For the director of music. To the tune of “The Doe of the Morning.” A psalm of David.

My God, my God, why have you forsaken me?
    Why are you so far from saving me,
    so far from my cries of anguish?
My God, I cry out by day, but you do not answer,
    by night, but I find no rest.

Yet you are enthroned as the Holy One;
    you are the one Israel praises.
In you our ancestors put their trust;
    they trusted and you delivered them.
To you they cried out and were saved;
    in you they trusted and were not put to shame.

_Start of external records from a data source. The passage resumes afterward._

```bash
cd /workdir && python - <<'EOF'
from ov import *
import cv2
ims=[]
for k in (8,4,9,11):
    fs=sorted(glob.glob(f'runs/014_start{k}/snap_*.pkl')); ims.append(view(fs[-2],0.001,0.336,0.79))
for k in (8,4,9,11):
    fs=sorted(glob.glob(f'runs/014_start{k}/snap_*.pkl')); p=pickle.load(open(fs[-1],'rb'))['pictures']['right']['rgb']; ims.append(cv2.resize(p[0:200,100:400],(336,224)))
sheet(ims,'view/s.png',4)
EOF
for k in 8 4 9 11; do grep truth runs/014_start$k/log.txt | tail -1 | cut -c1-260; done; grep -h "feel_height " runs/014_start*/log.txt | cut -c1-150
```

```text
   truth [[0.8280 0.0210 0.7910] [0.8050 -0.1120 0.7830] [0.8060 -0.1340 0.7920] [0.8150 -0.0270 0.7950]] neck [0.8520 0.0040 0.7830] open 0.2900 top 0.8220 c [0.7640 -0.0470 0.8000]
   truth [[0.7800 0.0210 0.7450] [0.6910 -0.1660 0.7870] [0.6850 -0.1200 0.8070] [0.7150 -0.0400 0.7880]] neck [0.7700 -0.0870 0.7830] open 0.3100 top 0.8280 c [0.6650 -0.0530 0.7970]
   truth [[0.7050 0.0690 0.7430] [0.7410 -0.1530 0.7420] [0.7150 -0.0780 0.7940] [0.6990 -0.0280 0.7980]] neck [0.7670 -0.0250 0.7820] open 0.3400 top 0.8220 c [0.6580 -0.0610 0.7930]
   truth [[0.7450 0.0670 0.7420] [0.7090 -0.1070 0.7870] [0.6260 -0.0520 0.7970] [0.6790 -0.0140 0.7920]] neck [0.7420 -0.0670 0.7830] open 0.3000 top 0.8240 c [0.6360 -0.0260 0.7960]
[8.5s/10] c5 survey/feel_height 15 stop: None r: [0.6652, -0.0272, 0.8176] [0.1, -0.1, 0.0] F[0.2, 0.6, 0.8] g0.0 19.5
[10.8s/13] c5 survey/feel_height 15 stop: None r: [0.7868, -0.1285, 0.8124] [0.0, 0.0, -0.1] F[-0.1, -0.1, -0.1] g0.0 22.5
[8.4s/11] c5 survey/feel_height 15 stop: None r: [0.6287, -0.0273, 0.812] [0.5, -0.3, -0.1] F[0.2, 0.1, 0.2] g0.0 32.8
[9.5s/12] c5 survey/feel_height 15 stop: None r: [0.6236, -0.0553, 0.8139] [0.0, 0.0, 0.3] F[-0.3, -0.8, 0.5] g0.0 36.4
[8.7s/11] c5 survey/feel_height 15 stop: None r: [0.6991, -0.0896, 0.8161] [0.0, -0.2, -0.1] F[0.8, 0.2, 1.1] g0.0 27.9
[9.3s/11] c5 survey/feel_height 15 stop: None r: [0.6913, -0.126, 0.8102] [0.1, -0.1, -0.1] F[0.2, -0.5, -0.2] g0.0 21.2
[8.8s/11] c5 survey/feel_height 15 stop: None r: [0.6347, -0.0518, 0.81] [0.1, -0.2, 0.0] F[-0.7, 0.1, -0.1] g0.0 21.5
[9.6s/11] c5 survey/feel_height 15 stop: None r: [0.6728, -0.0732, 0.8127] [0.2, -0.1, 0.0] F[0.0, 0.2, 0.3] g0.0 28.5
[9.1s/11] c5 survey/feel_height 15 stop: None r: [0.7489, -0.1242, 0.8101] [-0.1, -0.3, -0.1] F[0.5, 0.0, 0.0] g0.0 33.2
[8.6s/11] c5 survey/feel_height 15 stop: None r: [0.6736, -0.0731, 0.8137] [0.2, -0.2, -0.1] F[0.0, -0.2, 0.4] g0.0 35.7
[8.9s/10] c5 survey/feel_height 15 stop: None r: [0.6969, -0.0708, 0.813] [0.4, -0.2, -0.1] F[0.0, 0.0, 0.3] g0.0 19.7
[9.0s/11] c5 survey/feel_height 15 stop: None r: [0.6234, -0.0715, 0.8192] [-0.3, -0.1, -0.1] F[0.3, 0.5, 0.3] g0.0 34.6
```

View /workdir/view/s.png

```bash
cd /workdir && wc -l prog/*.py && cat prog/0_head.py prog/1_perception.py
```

But I am a worm and not a man,
    scorned by everyone, despised by the people.
All who see me mock me;
    they hurl insults, shaking their heads.
“He trusts in the Lord,” they say,
    “let the Lord rescue him.
Let him deliver him,
    since he delights in him.”

Yet you brought me out of the womb;
    you made me trust in you, even at my mother’s breast.
10 From birth I was cast on you;
    from my mother’s womb you have been my God.

11 Do not be far from me,
    for trouble is near
    and there is no one to help...

In Psalm 22, David is afraid.  Dogs are chasing him.  People who hate him are publicly mocking his and casting lots for his clothes.  There are lions roaring in the night.  He prays:

Do not be far from me,
    for trouble is near
    and there is no one to help. 

I've never known murderous enemies or night lions but this is a prayer that has resonated deeply in many seasons of my own life. 

In junior high, high school, college, the trouble came from within.  Self-doubt, body image issues, an obsession with being and looking a certain way.  

By my junior year of college, I had to drop out of school in order to be admitted to a psychiatric hospital.  I was confined to a wheelchair because the doctors were concerned about the damage I'd done to my heart through weight loss.  I was literally broken-hearted.  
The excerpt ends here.